Abstract: When considering Euclidean cone metrics on a surface induced by quadratic differentials, there is a natural stratification by prescribing cone angles. I will describe a simple method to reconstruct the metric locally using the lengths of a finite set of closed curves. However, the main discussion will be on the surprising result that a finite set of simple closed curves cannot be length spectrally rigid when the stratum has enough complexity. This is extending a result of Duchin-Leininger-Rafi.

2:00 pm in 149 Henry Administration Building,Thursday, September 12, 2013

How to write mathematical papers

Bruce Berndt (UIUC Math)

Abstract: When one begins to write mathematical papers, one encounters difficulties that do not arise in writing ordinary prose. We will address those difficulties and many pitfalls, in which not only beginning mathematicians but also experienced mathematicians easily fall.

3:00 pm in 243 Altgeld Hall,Thursday, September 12, 2013

Local cohomology modules over polynomial rings of prime characteristic - Part I

Yi Zhang (UIUC)

Abstract: Let $R=k[x_1,\cdots, x_n]$ be a polynomial ring over a field $k$ of characteristic $p>0.$ If $I$ is an ideal of $R,$ we denote $H^i_I(R)$ the $i$-th local cohomology module of $R$ with support in $I.$ We discuss an adjointness theorem of Frobenius map.
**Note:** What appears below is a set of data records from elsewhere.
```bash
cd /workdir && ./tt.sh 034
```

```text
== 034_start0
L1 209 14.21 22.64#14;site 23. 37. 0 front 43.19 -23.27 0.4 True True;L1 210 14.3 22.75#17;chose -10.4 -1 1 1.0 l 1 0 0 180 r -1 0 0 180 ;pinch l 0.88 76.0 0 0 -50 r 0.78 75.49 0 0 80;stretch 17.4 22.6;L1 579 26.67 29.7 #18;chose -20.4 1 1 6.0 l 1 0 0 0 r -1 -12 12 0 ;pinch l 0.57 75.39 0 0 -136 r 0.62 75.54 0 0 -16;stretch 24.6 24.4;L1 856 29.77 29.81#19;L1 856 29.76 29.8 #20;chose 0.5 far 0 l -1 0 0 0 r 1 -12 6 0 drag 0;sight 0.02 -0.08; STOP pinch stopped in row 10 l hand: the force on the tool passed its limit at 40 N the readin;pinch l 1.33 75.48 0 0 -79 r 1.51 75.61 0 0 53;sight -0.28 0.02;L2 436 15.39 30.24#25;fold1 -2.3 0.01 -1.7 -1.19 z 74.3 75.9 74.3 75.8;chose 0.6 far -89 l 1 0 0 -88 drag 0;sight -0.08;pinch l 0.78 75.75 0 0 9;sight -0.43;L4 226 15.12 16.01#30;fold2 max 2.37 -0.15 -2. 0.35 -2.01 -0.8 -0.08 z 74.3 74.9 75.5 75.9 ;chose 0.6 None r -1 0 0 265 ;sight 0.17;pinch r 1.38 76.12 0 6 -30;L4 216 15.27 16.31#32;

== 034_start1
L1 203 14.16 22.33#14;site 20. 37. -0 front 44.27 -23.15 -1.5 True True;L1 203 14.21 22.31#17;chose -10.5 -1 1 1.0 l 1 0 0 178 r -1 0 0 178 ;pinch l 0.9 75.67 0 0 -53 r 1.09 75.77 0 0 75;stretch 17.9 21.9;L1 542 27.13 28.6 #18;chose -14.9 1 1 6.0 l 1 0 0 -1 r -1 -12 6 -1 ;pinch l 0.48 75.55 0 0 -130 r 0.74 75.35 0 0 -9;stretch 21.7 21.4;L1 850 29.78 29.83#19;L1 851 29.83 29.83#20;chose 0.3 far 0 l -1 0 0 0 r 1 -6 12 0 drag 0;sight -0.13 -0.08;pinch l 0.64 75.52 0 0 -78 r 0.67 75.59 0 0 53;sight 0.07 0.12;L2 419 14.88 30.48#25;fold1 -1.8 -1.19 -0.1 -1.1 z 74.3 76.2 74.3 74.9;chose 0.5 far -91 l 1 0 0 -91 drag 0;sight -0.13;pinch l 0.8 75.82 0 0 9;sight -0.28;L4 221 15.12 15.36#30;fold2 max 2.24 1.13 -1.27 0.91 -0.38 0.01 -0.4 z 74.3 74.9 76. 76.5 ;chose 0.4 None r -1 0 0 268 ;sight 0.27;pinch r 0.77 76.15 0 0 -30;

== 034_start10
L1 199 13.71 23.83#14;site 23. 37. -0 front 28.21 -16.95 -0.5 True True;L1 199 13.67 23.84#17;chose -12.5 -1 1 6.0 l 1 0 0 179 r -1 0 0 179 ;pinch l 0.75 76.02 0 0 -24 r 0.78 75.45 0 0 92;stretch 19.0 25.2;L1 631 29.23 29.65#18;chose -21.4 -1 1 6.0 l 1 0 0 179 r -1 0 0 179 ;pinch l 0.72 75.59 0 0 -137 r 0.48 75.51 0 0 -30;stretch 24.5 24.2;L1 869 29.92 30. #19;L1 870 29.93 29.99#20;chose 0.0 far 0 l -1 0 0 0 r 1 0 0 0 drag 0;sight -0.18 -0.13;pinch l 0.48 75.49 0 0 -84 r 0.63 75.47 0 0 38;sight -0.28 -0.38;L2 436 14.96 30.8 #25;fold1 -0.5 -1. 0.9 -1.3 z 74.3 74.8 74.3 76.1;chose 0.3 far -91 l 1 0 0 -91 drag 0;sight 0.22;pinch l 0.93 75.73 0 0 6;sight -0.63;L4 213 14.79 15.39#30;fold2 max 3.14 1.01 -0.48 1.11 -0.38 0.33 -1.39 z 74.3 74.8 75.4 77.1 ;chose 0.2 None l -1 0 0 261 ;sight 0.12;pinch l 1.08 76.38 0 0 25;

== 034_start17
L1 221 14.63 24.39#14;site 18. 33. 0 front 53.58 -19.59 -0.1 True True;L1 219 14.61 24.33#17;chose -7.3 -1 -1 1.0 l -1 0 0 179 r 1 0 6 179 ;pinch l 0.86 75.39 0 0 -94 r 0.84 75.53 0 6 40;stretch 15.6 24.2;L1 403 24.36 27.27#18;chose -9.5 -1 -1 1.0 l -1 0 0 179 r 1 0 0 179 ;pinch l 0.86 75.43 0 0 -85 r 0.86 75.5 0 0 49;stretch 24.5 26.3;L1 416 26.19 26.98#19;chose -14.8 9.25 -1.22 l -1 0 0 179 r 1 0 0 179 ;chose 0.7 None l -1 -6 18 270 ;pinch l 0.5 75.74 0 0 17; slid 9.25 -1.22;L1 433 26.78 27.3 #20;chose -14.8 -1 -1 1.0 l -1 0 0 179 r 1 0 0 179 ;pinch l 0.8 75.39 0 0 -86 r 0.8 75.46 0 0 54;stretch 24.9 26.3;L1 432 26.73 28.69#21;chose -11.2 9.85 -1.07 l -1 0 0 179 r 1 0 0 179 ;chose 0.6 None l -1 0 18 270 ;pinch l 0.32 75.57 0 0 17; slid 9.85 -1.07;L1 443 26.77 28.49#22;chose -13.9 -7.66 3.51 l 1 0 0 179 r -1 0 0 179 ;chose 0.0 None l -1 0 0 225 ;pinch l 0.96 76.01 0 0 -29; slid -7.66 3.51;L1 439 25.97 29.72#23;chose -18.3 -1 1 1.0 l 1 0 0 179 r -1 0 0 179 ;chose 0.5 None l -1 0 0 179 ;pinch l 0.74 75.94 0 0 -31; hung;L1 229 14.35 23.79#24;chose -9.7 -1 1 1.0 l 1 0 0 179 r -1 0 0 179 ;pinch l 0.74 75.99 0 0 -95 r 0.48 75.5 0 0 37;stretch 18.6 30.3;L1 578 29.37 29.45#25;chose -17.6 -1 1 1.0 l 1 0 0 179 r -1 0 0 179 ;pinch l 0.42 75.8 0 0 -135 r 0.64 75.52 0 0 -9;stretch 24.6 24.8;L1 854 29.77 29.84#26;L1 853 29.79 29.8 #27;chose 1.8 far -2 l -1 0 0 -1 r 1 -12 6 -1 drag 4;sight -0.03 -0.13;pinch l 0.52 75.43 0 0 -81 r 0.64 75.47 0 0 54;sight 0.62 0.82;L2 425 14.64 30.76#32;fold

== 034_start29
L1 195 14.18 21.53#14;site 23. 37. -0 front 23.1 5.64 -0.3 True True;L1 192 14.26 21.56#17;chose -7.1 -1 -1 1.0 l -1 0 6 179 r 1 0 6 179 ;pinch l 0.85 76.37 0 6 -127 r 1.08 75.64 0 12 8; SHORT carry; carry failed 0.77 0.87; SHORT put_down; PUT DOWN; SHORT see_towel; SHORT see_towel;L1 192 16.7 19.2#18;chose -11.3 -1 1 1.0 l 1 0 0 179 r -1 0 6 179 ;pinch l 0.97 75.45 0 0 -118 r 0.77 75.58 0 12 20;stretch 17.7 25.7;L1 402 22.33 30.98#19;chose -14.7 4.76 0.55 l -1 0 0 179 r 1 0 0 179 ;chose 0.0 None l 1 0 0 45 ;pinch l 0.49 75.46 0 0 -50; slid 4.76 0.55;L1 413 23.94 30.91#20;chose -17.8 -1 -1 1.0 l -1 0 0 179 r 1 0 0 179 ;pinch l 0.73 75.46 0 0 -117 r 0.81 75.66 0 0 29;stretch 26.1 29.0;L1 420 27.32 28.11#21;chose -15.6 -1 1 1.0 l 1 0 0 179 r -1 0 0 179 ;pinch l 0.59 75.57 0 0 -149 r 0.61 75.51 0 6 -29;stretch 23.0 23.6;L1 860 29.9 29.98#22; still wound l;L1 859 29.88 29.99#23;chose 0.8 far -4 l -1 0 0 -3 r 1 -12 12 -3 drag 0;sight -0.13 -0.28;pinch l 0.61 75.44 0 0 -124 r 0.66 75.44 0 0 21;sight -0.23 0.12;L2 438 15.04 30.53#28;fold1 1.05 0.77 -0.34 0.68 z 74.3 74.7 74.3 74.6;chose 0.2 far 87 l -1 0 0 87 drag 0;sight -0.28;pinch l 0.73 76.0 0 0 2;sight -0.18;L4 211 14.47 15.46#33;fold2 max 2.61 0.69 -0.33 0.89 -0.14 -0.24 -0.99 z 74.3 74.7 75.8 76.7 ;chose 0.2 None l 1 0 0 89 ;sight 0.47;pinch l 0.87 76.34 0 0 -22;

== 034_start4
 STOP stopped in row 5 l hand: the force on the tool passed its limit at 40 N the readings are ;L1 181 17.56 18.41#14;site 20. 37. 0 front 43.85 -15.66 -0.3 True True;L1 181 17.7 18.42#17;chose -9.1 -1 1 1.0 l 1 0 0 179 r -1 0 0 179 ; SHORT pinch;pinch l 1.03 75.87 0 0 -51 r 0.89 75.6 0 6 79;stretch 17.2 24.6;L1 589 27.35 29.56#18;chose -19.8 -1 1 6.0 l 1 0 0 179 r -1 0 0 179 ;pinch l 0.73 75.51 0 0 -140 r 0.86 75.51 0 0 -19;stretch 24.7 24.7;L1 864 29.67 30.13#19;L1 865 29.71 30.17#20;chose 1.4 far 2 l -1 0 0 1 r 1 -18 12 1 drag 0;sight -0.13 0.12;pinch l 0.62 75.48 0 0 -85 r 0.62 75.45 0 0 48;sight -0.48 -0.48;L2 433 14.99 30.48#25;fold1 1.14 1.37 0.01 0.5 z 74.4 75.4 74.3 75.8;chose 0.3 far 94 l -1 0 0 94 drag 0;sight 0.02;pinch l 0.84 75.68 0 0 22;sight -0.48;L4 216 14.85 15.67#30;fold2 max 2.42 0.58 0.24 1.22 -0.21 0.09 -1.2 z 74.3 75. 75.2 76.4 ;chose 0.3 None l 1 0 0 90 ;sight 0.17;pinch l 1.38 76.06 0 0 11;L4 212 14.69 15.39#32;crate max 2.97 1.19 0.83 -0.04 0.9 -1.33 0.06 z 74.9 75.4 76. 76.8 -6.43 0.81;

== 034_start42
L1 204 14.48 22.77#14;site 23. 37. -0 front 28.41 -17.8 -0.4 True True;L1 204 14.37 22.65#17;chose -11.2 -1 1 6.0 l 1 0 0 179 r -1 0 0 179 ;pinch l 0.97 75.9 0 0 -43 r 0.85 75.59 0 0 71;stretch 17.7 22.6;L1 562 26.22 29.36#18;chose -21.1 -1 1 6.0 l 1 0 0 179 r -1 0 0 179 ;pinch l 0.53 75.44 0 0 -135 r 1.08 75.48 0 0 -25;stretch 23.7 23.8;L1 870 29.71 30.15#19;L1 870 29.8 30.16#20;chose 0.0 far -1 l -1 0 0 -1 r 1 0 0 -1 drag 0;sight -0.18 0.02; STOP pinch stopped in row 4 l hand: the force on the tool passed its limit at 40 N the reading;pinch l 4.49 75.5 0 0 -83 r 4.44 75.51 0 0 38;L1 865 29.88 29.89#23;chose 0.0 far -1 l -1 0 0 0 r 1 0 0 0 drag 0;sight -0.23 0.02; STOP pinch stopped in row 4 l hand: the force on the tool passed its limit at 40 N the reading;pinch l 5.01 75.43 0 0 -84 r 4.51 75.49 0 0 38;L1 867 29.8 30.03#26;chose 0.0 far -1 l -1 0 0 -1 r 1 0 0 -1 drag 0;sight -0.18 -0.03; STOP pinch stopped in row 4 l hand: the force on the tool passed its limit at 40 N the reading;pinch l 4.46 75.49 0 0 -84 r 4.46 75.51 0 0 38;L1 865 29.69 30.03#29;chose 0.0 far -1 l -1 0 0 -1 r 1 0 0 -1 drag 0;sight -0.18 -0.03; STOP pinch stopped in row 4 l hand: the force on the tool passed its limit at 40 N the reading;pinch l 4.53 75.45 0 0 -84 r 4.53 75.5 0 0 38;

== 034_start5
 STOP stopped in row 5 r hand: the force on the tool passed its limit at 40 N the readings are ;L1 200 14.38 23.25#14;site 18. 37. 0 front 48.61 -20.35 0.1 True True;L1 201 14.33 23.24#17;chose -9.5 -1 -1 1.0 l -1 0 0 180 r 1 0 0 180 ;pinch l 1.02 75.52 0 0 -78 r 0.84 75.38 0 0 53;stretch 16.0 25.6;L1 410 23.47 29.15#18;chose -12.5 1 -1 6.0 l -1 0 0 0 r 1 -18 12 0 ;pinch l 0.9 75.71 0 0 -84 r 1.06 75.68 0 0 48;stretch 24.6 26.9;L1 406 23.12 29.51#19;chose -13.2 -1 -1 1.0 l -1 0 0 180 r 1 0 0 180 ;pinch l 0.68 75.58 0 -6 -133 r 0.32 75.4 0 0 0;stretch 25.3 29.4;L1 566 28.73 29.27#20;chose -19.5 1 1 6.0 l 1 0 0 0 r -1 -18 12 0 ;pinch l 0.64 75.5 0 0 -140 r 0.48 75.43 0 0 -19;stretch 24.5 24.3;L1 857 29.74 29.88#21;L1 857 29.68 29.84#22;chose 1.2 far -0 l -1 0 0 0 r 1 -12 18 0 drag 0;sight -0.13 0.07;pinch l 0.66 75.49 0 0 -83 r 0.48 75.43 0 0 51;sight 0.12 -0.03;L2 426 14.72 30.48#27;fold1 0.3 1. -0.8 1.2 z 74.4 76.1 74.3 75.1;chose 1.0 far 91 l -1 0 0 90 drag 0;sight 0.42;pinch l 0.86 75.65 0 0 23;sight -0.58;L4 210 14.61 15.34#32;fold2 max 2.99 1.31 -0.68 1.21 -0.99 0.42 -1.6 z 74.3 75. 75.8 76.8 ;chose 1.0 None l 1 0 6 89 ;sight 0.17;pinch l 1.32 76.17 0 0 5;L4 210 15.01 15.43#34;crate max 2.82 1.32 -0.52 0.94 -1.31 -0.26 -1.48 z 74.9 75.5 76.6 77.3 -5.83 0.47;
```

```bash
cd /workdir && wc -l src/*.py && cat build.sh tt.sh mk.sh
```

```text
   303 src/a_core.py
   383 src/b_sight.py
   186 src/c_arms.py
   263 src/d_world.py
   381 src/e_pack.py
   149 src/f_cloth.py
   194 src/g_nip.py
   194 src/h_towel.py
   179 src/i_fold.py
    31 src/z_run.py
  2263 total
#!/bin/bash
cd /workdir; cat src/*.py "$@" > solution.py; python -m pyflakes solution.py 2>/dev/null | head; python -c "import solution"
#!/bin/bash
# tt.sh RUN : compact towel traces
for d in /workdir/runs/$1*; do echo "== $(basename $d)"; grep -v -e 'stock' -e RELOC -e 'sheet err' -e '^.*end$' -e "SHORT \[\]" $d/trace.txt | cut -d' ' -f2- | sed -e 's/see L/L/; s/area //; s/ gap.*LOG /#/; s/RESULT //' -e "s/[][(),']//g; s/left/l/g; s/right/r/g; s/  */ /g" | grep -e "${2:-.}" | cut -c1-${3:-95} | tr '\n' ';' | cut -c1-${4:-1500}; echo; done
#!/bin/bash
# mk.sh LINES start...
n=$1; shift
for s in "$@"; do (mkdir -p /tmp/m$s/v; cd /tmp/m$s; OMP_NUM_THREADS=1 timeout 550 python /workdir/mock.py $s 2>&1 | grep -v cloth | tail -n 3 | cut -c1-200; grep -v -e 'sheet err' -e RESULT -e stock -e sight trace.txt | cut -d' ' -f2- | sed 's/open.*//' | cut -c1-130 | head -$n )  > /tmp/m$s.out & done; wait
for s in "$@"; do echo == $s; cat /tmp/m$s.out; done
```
Then we use this property to study the dimension of the associated primes of $H^i_I(R),$ the grading on $H^i_{\mathfrak{m}}(H^j_I(R))$ in case $I$ is homogeneous and $\mathfrak{m}=(x_1,\cdots,x_n),$ and an algorithm to determine the vanishing of $H^i_{\mathfrak{m}}(H^j_I(R))$.

4:00 pm in 245 Altgeld Hall,Thursday, September 12, 2013

Co-convex bodies and multiplicities of ideals

Kiumars Kaveh (University of Pittsburgh)

Abstract: The notion of (Samuel) multiplicity of an ideal I in a local ring R generalizes the fundamental notion of intersection multiplicity of subvarieties in an algebraic variety. Focus of much research in commutative algebra has been on its finitions/extensions, properties and computation. In this talk we make a connection between the notion of multiplicity and convex geometry. More precisely to each (primary) ideal in a (large class of) local rings of dim n, we associate a convex set in the positive orthant $\mathbb{R}$+n such that the volume of its complement (a co-convex set) gives the multiplicity of the ideal. As an application one recovers the Brunn-Minkowskii inequality of Teissier-Rees-Sharp for multiplicities. We will also discuss the Alexandrov-Fenchel inequality for co-convex sets and its analogue for multiplicities of ideals. This is a joint work with Askold Khovanskii.